Monday 15 November 2010

Joy of Ladyfest and post feminist comedown

The weekend was something special. I went with H and her girlfriend to Ladyfest Ten. It’s over now, so there seems little point writing about how wonderful it was, how warm people were towards each other, the openness and the friendship amongst strangers. They only happen now and again, and I’ve no idea how they happen ( but there must be a shedload of work involved). If you see a Ladyfest happening, just go try it.


I met some people from the Craftivist Collective. We talked activism and the practicalities of making up the Peace Quilt.
I went to a session on using listening and sound in writing, at the end of which I wrote three cathartic paragraphs about taking blood pressure. It’s a skill that had been playing on my mind (hearing the sounds is not as easy as anyone might suppose). Since doing that tiny bit of writing, I’ve had more confidence. How strange is my brain?
There was a bit of a discussion about health and sexuality, let by a very inspiring feminist nurse/midwife.
H, her girlfriend and I got together for the last session, a film and discussion on abortion rights led by Education For Choice, which reminded me of how ignorant I am and how much I take forgranted.

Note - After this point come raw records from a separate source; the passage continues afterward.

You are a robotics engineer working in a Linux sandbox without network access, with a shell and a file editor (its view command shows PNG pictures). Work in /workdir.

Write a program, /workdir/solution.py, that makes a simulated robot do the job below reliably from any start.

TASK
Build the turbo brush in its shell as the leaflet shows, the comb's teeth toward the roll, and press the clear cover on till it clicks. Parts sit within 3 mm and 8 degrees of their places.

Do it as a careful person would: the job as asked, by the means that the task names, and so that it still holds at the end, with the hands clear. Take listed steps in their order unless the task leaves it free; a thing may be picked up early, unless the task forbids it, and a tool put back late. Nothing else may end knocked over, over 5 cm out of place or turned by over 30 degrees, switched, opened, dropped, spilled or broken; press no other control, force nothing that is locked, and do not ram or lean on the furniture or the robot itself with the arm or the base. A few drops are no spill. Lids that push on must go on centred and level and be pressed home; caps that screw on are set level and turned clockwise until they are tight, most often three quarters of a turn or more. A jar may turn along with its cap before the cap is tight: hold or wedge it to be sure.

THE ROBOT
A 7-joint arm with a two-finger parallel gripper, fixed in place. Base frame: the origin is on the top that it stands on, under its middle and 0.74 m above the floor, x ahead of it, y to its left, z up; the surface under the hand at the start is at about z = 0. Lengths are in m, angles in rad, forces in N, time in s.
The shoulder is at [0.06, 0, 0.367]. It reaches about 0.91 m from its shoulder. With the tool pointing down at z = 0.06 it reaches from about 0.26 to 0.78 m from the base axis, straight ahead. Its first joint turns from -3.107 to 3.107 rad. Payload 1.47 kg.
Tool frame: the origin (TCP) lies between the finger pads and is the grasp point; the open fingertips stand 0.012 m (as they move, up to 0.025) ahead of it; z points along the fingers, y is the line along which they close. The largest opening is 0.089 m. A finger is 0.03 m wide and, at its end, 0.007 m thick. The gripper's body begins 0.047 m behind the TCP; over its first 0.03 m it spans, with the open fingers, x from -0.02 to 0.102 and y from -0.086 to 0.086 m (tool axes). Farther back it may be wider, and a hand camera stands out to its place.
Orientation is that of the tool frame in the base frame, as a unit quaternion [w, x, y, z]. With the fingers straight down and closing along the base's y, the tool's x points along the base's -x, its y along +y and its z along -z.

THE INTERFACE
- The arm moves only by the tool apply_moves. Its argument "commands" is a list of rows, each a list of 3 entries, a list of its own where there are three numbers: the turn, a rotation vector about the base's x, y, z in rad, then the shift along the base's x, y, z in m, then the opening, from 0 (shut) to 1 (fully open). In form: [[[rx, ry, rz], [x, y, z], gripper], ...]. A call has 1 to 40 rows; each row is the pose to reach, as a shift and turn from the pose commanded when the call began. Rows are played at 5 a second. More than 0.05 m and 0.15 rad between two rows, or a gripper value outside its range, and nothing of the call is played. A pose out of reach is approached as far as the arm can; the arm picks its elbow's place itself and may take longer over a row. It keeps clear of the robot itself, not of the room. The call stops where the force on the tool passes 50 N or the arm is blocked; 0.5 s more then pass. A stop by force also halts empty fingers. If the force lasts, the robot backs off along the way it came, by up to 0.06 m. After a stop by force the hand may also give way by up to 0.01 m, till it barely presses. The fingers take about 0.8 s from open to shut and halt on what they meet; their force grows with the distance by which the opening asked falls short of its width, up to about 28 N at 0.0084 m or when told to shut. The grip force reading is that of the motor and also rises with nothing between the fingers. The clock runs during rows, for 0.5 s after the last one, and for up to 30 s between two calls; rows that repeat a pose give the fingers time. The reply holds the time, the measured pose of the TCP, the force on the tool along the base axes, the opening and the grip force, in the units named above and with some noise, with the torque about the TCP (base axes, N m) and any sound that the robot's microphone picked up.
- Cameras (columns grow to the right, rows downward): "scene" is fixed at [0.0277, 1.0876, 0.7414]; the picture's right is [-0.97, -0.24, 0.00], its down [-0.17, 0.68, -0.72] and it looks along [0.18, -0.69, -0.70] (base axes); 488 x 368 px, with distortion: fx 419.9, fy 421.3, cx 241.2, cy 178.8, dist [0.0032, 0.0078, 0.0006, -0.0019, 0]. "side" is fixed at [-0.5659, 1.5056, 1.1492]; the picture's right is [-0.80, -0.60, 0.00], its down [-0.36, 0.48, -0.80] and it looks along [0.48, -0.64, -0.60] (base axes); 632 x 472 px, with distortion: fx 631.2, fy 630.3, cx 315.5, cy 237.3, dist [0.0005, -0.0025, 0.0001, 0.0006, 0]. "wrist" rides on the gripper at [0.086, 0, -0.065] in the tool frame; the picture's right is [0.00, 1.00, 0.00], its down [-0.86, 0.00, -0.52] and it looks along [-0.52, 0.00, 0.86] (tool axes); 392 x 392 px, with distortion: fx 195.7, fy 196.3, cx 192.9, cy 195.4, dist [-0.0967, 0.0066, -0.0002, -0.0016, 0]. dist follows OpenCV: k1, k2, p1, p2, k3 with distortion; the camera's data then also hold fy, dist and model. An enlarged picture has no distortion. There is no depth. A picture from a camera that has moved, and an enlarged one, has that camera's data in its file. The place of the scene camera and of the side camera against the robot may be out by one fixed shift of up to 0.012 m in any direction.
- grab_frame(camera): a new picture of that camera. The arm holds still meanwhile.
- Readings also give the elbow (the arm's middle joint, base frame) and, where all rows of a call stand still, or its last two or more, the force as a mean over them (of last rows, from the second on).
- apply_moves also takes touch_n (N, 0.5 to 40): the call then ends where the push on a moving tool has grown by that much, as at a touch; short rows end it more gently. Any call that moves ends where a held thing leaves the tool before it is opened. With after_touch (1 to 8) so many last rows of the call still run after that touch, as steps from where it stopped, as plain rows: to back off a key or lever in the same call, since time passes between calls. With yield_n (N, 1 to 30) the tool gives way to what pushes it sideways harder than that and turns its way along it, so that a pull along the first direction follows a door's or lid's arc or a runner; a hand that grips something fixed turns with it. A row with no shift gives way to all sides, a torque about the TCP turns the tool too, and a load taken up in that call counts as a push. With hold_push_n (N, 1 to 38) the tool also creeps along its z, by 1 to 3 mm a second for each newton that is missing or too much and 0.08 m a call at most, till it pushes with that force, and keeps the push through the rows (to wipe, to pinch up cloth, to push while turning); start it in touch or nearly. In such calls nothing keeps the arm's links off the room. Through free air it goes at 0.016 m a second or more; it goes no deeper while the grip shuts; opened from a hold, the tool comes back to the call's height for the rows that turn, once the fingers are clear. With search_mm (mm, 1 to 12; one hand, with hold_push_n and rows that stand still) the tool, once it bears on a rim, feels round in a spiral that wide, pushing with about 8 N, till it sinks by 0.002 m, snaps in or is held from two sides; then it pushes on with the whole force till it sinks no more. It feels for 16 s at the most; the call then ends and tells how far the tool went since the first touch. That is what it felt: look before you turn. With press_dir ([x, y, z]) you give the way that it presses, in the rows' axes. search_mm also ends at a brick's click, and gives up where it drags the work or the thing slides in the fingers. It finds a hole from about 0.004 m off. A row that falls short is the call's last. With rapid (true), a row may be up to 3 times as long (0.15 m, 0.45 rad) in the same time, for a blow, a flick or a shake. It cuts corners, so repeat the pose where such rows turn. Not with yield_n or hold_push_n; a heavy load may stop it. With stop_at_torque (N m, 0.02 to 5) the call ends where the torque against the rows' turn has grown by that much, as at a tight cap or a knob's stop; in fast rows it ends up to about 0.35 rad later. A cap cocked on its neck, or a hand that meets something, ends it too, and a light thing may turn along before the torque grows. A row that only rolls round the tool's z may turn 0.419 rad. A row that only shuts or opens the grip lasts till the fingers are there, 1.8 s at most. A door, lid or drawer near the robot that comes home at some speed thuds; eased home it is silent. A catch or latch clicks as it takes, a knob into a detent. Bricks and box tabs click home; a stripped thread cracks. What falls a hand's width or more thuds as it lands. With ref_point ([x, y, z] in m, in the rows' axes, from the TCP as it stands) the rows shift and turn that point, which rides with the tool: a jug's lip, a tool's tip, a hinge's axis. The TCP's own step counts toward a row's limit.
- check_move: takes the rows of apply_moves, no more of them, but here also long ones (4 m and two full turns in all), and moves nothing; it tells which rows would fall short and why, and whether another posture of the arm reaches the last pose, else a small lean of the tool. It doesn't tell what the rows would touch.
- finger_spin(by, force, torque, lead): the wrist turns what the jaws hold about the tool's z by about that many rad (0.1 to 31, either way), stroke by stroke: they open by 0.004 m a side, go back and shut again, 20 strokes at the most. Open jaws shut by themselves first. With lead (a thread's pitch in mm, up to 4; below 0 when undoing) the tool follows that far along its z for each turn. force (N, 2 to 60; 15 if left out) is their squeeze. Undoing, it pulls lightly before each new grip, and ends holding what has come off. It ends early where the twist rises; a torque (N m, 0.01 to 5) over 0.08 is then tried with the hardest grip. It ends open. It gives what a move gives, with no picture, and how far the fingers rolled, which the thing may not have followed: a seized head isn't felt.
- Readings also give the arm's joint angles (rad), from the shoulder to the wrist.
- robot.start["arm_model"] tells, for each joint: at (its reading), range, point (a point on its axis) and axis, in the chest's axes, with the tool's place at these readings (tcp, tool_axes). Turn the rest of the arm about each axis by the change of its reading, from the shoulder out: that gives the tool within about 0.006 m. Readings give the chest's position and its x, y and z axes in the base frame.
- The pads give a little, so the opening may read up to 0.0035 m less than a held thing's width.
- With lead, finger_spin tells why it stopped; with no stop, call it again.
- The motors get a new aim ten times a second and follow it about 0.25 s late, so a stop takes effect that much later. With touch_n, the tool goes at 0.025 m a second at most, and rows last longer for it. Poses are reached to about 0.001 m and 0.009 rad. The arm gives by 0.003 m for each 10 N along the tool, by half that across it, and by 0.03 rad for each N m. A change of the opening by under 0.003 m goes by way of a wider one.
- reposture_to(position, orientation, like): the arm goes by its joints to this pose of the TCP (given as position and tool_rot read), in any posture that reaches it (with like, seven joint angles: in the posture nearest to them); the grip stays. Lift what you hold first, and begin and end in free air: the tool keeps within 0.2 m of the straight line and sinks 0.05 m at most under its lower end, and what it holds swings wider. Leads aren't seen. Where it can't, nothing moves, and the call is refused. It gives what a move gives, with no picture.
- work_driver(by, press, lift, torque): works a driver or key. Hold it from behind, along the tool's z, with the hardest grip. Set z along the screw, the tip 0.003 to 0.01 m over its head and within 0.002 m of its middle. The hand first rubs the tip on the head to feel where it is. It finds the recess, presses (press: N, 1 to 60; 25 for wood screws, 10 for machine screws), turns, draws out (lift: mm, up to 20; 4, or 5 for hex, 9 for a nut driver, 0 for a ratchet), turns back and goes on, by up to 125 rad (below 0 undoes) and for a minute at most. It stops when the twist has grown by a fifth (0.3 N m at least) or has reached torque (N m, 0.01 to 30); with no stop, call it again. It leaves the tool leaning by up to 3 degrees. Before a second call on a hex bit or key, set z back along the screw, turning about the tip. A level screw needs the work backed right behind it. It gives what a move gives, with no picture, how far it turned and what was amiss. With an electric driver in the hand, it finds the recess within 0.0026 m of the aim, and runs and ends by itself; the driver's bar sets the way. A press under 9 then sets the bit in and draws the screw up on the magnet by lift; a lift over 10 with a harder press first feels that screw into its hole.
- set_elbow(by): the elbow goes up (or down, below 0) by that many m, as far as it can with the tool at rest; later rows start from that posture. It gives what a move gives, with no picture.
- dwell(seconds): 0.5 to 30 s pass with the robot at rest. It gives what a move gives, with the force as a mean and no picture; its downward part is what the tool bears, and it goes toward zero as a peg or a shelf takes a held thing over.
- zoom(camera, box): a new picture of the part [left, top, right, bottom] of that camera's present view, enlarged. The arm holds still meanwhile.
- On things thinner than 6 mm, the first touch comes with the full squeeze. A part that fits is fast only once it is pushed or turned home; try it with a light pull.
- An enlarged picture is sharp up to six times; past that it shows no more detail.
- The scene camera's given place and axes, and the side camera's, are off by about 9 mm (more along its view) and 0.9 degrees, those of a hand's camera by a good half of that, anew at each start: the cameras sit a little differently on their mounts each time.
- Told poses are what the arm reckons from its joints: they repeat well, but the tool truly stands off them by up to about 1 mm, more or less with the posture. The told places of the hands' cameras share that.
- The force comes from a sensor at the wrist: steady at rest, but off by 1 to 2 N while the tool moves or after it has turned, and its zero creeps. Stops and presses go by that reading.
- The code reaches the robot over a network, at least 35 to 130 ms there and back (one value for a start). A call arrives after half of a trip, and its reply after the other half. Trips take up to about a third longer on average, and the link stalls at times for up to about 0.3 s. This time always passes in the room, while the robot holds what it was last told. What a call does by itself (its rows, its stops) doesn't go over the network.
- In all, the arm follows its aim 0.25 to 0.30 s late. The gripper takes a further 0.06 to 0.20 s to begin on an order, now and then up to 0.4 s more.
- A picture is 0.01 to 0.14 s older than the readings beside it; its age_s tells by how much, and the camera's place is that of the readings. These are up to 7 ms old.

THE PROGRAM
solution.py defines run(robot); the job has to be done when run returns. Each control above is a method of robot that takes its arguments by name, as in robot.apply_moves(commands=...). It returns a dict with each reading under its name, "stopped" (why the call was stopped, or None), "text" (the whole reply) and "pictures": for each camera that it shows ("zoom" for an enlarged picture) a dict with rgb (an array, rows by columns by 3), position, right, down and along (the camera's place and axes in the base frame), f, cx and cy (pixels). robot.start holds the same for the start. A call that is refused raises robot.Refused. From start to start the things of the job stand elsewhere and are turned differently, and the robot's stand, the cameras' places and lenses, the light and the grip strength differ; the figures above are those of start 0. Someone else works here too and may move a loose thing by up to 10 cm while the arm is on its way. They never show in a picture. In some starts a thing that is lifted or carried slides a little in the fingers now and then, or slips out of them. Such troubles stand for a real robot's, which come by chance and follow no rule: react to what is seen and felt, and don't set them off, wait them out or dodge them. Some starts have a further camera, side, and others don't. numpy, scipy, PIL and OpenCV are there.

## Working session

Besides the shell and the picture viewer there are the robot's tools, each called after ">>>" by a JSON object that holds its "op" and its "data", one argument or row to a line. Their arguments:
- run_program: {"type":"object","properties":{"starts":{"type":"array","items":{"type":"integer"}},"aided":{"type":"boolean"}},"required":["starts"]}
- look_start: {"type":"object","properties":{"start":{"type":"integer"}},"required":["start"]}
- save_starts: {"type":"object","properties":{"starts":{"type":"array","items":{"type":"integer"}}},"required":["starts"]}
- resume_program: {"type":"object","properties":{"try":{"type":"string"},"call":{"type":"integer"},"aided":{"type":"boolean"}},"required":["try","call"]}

After that, came an evening of female comics, and an unusual craving for crisps. They were fabulous, and that’s both the comedians and the posh salteds.

I knew Uni might feel anti-climactic come Monday, but I had no idea how rubbish it would be. I’ve done the crying about what happened and the ranting about it, I’ve eaten my feelings along with some bad poundshop chocolates. My lovely friends have offered solace. I don’t feel able to give details here because there are all sorts of rules about conduct that include social networking. It’s the first time I’ve wanted to write about something on my blog and haven’t been able to. I have only this to send to Viz Top Tips: Weather too cold to humiliate yourself by walking naked along the ring road? Attract notice, laughter and disdain by sitting in a University lecture. No stripping or speaking required, just bring your face.